A photo illustration of Brazilian President Jair Bolsonaro's Twitter feed. In 2018, a torrent of disinformation favoring Mr. Bolsonaro helped sweep the far-right candidate to a surprise victory in presidential elections. Fake news flourished during the pandemic.

Jakub Porzycki/NurPhoto/Reuters

May 9, 2022

Whenever a story with a wild headline came her way, Mary Rose Filgueiras Lacerda used to skim it and forward it on without any second thoughts.

But when the eye-popping stories arrived with more frequency on WhatsApp, she got suspicious. “I thought, this is strange. It can’t all be true,” says Ms. Lacerda, a retiree who lives in Divinópolis, in Brazil’s Minas Gerais state.

She decided to take action, enrolling in a digital course teaching Brazilians over the age of 50 how to spot fake news. Over five days, daily messages urged her to read beyond the headlines and to double check her sources. Short YouTube videos taught her how to spot fakes and detailed how videos, images, and memes can be doctored.

Why We Wrote This

Fake news has been a global scourge, but Brazilians’ heavy use of social media makes them particularly susceptible. Now, Brazil is trying its hand at setting an example for beating back misinformation.

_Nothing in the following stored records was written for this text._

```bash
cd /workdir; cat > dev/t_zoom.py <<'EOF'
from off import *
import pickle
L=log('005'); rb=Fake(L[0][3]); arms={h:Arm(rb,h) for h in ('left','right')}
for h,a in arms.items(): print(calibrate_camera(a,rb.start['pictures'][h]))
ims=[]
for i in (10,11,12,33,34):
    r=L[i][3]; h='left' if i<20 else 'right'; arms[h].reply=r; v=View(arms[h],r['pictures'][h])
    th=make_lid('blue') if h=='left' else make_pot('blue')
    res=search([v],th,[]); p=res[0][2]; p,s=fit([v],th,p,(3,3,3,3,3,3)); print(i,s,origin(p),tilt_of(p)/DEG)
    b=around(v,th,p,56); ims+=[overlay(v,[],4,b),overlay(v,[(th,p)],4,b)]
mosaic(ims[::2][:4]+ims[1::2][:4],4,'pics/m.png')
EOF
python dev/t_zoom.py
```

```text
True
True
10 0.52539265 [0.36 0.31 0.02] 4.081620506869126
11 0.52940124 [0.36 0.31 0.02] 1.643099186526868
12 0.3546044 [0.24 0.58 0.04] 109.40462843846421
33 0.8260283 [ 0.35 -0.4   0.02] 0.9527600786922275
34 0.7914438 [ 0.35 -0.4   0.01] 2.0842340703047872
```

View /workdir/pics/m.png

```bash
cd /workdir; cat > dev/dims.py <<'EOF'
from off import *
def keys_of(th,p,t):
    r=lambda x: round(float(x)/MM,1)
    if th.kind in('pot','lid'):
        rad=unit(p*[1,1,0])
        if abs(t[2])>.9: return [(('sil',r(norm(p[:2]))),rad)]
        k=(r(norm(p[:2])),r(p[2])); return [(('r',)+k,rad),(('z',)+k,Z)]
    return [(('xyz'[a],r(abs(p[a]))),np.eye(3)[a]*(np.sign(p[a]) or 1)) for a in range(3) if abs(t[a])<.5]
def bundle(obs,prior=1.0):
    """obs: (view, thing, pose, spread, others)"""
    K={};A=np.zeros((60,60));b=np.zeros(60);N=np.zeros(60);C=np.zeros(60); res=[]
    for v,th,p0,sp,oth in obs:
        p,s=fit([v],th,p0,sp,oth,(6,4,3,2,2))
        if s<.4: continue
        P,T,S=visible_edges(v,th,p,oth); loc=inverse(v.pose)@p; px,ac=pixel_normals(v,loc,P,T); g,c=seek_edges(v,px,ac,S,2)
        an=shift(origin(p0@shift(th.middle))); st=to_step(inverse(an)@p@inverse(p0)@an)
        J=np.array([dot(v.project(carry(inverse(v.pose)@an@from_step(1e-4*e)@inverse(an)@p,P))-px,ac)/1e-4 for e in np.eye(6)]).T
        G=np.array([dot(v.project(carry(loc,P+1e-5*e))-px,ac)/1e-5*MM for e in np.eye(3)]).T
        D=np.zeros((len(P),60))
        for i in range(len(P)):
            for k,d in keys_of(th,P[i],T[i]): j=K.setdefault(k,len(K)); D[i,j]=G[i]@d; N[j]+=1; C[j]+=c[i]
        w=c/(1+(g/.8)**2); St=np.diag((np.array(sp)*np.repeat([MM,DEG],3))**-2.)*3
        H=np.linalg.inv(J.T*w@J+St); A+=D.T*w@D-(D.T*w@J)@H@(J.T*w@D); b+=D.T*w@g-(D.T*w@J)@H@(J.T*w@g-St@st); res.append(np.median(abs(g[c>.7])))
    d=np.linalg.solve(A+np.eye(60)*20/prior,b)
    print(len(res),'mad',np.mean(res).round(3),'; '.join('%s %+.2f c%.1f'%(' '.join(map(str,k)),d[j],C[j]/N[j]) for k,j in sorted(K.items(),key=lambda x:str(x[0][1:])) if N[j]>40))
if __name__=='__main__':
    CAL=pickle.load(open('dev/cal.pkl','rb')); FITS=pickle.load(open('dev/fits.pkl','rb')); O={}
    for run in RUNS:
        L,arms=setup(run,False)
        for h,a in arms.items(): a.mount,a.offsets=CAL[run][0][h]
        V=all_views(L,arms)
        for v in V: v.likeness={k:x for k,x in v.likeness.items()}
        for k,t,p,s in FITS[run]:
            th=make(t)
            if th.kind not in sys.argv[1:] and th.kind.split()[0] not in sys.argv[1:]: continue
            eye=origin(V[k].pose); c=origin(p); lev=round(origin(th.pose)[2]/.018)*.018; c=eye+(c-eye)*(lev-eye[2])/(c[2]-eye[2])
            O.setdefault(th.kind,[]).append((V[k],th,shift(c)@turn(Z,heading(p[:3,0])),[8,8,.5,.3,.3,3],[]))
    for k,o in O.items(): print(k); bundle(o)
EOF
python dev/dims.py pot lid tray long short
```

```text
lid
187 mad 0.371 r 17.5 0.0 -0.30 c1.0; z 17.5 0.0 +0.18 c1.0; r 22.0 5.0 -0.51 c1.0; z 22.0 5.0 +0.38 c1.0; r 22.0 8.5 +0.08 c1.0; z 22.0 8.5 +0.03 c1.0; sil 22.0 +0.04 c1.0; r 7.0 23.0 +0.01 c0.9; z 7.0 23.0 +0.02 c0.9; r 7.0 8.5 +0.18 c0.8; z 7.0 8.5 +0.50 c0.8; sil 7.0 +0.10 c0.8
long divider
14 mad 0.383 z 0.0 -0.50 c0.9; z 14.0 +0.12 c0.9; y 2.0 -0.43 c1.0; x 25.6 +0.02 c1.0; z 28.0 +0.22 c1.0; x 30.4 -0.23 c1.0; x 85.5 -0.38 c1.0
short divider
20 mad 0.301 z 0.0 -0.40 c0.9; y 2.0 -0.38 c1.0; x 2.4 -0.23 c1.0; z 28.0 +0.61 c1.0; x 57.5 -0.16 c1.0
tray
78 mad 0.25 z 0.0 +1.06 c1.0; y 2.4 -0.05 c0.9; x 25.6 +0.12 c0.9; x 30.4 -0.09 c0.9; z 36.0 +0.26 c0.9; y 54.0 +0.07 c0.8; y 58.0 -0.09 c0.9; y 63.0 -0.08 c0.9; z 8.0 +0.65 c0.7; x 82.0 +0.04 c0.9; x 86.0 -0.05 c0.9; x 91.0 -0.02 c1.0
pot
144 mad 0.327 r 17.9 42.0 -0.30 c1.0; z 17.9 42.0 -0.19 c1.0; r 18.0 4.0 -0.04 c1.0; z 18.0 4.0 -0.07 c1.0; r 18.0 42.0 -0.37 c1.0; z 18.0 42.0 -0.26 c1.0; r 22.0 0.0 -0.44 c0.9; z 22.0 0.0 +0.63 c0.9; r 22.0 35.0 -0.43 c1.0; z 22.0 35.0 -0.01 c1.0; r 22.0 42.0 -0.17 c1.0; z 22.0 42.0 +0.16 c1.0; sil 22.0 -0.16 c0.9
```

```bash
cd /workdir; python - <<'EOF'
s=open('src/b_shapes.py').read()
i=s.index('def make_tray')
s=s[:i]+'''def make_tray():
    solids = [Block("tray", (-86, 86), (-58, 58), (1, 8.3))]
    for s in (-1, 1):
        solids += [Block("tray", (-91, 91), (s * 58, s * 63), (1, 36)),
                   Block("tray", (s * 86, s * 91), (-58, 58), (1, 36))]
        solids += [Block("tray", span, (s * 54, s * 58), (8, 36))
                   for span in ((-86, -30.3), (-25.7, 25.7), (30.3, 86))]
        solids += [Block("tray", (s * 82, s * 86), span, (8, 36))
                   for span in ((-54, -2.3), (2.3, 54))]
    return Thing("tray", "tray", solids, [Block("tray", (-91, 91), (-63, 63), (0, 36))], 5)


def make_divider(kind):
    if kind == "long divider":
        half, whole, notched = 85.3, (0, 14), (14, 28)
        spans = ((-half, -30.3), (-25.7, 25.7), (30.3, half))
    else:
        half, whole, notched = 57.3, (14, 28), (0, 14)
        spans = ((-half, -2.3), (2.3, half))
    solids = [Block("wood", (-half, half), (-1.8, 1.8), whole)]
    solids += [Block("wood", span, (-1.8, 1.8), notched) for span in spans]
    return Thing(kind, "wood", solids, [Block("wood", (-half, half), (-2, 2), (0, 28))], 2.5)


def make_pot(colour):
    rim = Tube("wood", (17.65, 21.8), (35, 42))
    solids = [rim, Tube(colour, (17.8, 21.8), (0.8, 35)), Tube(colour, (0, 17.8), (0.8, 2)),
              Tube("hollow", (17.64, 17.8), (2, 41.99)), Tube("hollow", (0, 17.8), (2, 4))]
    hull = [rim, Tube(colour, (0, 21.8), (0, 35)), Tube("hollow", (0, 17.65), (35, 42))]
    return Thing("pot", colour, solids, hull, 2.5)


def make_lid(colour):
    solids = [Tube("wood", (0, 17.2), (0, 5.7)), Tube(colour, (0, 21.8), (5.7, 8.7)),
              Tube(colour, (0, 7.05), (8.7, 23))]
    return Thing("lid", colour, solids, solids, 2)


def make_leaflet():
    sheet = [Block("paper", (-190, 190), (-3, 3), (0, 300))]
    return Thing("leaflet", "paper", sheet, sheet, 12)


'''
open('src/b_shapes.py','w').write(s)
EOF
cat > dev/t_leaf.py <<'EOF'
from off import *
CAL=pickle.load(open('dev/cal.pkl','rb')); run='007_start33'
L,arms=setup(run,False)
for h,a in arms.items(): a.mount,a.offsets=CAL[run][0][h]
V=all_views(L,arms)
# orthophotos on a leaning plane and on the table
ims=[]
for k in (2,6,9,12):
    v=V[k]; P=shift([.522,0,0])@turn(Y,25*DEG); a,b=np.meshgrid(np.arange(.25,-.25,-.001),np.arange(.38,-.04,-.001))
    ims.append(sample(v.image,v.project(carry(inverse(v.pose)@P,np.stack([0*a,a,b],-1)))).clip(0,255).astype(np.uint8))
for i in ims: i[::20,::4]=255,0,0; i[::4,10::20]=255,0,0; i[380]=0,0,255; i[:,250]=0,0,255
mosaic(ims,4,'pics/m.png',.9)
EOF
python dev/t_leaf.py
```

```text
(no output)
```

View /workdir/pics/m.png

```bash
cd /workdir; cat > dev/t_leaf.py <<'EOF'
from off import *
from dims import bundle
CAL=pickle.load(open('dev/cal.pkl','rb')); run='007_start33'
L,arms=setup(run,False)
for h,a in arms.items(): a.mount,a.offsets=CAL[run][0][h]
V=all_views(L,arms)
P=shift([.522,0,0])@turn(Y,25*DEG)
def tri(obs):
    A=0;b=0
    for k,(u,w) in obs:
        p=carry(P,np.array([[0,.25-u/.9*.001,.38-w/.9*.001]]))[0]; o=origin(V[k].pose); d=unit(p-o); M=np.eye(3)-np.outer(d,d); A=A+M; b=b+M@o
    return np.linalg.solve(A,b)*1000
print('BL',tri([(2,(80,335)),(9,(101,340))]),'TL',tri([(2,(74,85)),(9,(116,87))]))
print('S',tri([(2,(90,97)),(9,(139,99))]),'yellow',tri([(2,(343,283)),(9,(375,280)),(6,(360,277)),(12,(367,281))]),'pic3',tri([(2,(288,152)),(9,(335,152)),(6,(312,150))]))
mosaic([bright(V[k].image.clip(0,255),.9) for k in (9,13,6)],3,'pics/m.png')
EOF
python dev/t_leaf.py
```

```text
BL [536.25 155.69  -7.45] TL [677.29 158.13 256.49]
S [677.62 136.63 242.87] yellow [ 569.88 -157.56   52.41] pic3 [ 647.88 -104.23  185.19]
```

“I confess I used to forward lots of fake news, because I thought they were true,” Ms. Lacerda says. “What I learned ... showed me we need to stay alert.”

Ms. Lacerda’s concerns are not misplaced. Fake news and misinformation campaigns have hit Brazil hard over the past five years. And even with Brazil’s presidential elections still months away in October, fake news about the upcoming election is already spreading across platforms like WhatsApp, Facebook, Telegram, and TikTok.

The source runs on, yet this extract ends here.